Abstract

This chapter explores the positioning of migrant children in urban schools in Ireland following a period of rapid and intensive migration. Drawing on a series of mainly ethnographic studies of migrant children’s experiences, it explores tensions between their holistic valuing and the ‘added value’ they bring through their academic and social positioning in schools. The analysis is set within the context of the wider neo-liberal global policy space and the permeation of such policy through ‘spheres of re/action’ in schools. This includes mediating tensions between migrant children’s rights and recognition through pedagogic and whole school practices.

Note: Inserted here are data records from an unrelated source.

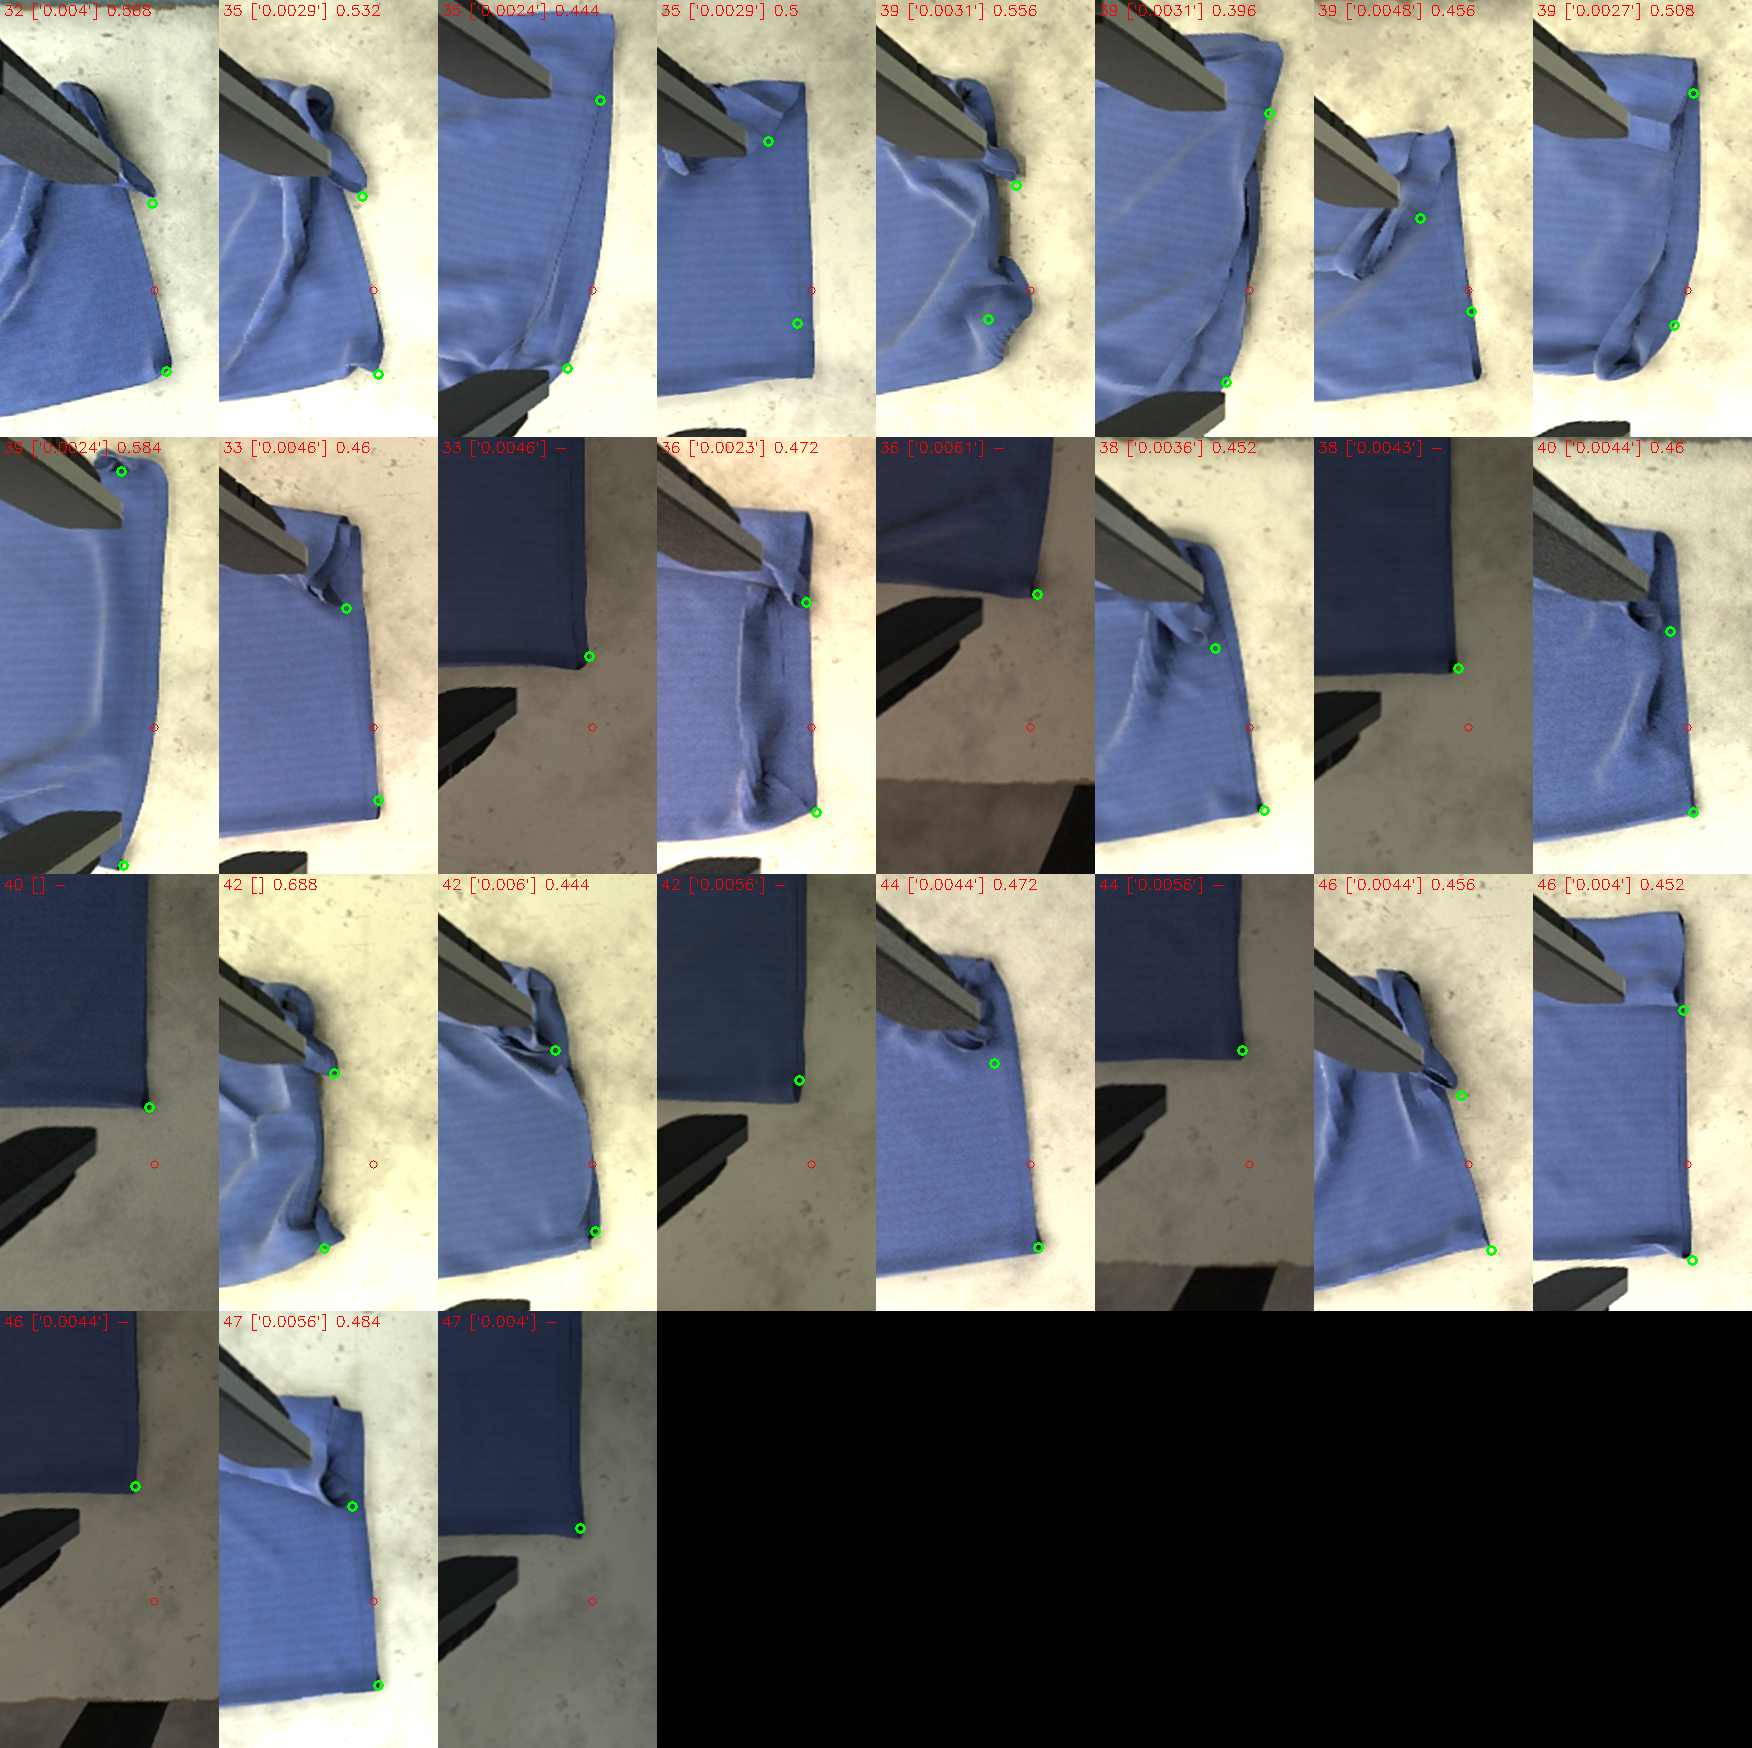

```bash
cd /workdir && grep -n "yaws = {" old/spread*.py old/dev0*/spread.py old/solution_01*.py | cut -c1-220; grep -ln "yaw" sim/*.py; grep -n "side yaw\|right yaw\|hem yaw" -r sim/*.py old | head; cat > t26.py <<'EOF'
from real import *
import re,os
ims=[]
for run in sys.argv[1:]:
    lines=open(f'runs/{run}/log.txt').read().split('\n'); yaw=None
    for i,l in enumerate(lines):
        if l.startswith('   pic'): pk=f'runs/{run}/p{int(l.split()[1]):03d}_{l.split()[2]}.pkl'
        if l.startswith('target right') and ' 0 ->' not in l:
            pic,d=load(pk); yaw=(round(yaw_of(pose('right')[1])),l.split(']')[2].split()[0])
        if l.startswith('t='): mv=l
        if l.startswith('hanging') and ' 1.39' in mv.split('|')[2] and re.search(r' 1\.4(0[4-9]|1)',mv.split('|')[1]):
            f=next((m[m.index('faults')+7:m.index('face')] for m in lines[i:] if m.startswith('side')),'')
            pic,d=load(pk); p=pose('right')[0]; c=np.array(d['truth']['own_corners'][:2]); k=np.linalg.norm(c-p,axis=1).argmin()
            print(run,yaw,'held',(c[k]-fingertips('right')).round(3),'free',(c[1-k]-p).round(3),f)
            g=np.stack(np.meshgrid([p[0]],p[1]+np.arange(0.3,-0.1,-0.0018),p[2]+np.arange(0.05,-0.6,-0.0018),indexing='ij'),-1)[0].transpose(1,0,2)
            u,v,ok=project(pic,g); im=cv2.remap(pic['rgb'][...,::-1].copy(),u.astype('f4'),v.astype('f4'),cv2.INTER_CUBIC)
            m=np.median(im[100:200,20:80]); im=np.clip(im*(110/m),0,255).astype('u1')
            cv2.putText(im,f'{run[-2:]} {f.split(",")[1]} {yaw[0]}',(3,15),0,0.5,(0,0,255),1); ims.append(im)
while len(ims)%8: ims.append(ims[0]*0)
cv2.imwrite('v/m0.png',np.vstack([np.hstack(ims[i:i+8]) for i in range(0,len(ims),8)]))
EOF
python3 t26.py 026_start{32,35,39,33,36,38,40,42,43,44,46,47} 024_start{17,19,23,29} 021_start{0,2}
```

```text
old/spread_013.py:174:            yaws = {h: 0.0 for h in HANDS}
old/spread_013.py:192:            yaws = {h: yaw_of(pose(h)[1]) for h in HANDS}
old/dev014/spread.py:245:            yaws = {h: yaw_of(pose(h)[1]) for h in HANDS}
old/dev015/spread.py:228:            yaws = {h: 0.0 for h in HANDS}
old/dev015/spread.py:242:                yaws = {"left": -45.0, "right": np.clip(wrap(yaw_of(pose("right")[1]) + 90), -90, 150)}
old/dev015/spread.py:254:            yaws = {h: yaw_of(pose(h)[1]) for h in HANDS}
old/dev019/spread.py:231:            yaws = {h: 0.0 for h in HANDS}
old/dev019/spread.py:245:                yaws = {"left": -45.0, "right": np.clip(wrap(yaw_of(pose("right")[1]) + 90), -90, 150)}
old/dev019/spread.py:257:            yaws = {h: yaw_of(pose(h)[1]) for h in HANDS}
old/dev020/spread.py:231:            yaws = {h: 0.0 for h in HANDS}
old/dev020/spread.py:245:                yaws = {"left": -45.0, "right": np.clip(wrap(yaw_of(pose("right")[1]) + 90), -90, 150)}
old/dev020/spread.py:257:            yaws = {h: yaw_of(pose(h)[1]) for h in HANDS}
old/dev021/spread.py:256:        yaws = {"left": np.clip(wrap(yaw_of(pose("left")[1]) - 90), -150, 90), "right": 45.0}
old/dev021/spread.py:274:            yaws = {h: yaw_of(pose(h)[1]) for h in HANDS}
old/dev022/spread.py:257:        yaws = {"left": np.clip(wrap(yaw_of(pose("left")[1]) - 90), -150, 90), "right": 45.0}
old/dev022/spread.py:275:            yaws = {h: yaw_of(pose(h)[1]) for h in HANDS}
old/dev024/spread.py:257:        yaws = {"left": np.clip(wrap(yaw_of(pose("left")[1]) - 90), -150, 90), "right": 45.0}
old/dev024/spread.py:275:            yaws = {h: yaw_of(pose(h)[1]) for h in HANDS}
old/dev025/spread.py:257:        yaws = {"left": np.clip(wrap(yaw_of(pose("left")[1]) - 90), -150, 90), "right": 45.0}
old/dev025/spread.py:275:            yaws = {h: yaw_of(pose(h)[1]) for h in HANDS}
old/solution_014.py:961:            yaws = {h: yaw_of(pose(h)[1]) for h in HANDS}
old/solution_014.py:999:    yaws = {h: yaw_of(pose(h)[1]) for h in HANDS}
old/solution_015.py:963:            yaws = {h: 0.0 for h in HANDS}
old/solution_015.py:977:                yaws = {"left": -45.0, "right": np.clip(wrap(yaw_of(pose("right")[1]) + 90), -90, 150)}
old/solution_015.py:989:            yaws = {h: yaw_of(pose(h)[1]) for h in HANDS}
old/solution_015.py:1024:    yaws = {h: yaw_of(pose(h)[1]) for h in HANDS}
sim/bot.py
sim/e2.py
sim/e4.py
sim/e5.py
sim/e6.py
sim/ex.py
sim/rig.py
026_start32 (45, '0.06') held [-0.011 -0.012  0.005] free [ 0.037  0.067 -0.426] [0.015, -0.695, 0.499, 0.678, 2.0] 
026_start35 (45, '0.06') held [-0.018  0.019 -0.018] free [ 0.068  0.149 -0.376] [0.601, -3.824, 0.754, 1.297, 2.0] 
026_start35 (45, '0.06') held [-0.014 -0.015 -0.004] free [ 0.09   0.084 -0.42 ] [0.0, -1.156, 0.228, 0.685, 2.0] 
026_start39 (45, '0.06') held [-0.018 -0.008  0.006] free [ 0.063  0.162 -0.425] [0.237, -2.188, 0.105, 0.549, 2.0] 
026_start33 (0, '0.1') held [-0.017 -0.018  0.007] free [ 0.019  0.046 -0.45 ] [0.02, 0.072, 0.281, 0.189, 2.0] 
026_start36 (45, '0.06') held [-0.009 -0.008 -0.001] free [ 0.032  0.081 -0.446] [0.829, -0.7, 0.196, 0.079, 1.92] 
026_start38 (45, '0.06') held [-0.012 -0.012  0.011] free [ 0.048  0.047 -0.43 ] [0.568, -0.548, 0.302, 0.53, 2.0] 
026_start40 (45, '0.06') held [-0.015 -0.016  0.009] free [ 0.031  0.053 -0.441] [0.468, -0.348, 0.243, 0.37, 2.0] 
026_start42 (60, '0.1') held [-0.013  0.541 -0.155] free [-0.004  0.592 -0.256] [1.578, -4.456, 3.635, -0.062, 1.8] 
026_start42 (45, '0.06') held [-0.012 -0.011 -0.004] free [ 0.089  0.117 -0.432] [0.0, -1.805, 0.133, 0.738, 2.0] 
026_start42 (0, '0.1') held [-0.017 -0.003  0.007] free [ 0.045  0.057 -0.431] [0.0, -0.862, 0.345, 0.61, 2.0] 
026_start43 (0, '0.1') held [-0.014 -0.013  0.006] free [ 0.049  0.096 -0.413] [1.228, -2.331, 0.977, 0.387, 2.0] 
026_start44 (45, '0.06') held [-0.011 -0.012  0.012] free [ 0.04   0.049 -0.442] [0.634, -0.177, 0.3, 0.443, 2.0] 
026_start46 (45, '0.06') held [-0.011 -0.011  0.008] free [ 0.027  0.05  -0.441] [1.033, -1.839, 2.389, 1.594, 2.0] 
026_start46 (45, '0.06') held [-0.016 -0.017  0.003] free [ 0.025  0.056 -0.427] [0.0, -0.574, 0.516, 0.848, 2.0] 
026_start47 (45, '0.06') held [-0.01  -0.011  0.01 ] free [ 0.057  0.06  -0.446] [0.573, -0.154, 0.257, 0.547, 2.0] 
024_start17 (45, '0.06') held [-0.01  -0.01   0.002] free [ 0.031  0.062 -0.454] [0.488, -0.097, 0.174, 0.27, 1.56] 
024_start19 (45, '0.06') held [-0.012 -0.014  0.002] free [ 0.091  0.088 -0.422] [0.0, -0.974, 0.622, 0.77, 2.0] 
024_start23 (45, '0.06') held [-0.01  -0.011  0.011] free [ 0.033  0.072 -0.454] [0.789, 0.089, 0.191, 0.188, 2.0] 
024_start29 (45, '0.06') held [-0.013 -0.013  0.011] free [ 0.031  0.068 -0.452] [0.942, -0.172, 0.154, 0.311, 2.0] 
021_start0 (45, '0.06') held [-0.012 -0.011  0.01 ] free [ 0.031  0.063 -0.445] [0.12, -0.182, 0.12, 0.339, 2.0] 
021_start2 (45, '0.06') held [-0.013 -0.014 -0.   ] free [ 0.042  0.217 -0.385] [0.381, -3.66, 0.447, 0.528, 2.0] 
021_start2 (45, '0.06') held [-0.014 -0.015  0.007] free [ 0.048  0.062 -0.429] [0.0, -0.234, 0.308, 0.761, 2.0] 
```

Coupled with reputational risk for urban schools where migrant children cluster, practices of mis/recognition can occur, naturalizing migrant under achievement to deficiencies in culture and identity. The chapter highlights the conditionality of migrant children’s valuing, predicated on their positive demeanor and behavior, and adaptation to programmes of intervention and ‘reform’. It considers their agentic responses as they position themselves, with peers and teachers, as well as their bridging interaction between their families and the school. As key social spaces for the construction of migrant childhoods and identities, the chapter argues for urban schooling that is radical, careful and nurturing. In its absence, the rights and well-being of migrant children is undermined, as well as the seeds sown for wider inequalities and injustices into their future lives as adults in the settlement society.